Who Should Doctors Save? Inside the Debate About How to Ration Coronavirus Care

COVER Story Who Would You Save? -BANNER
Who would you save? The inside debate over who will get treatment for the coronavirus and who won't. Photo Illustration by Gluekit; Source by Martin Barraud/Getty

As the toll of the coronavirus pandemic rises, Americans confront with increasing distress the idea of rationing health care. Choosing to deny care to people in desperate need is anathema; it feels unAmerican, even. But in fact it happens all the time: when Congress allocates money for Medicare and Medicaid; when insurance companies reject claims; when the Trump administration decides to shut down the Federal marketplace for the Affordable Care Act.

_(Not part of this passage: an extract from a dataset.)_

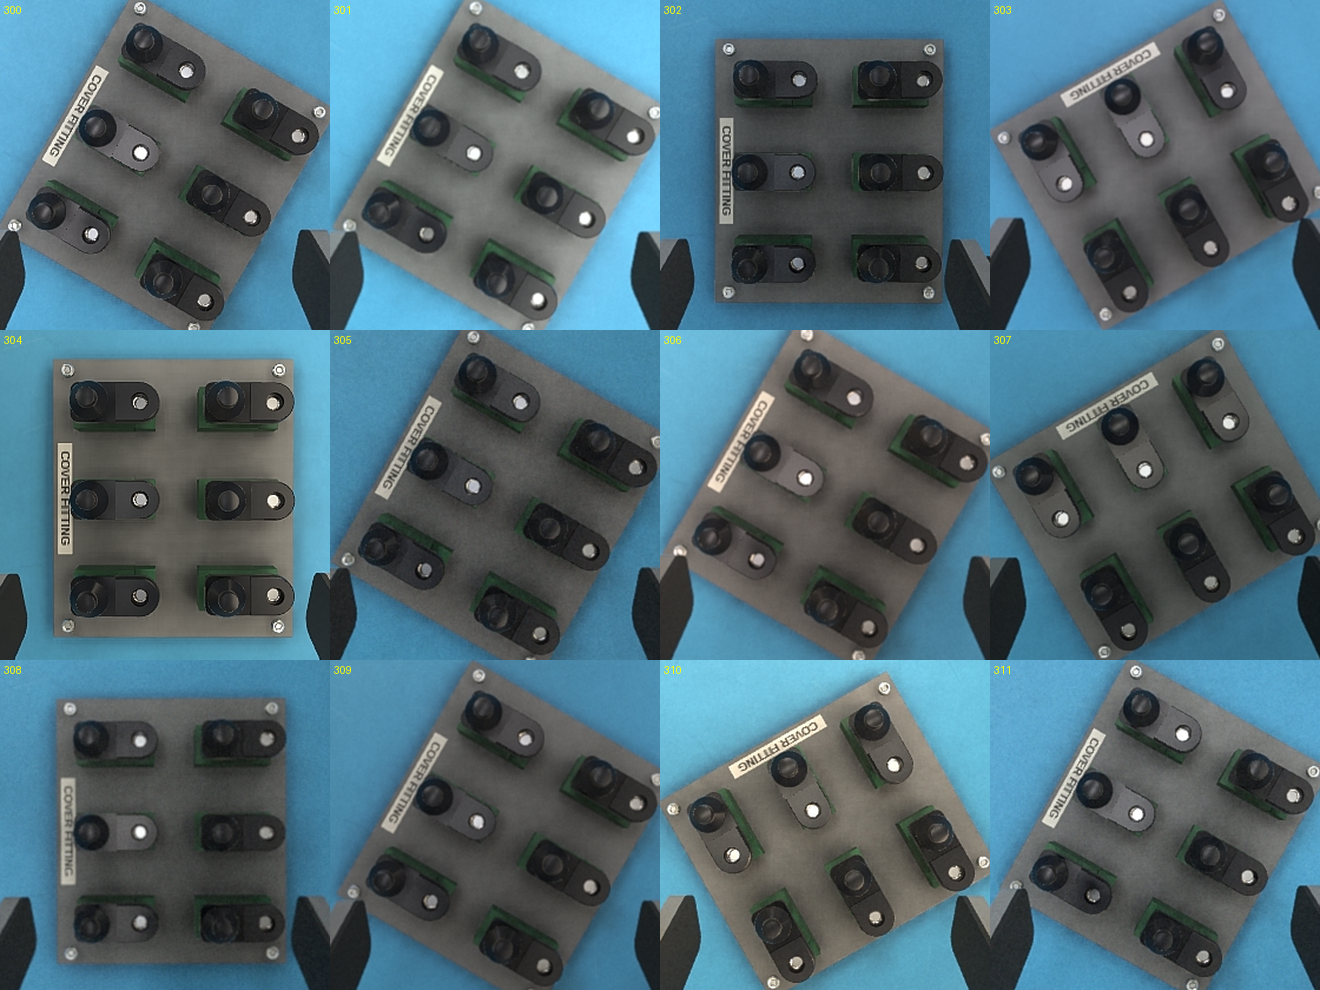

Rationing is also what happens when governments whittle down their budgets for preparing for deadly pandemics, as they did over the last decade. That goes some way to explaining why the U.S. now has the steepest trajectory of COVID-19 cases of any nation so far, including China and Italy, and is experiencing a critical-care crisis in hospitals across the land. As the first wave of the SARS-CoV-2 outbreak begins to crest over the nation during April and early May, it will send patients in respiratory distress to hospitals en masse, where many of them may die for lack of treatment.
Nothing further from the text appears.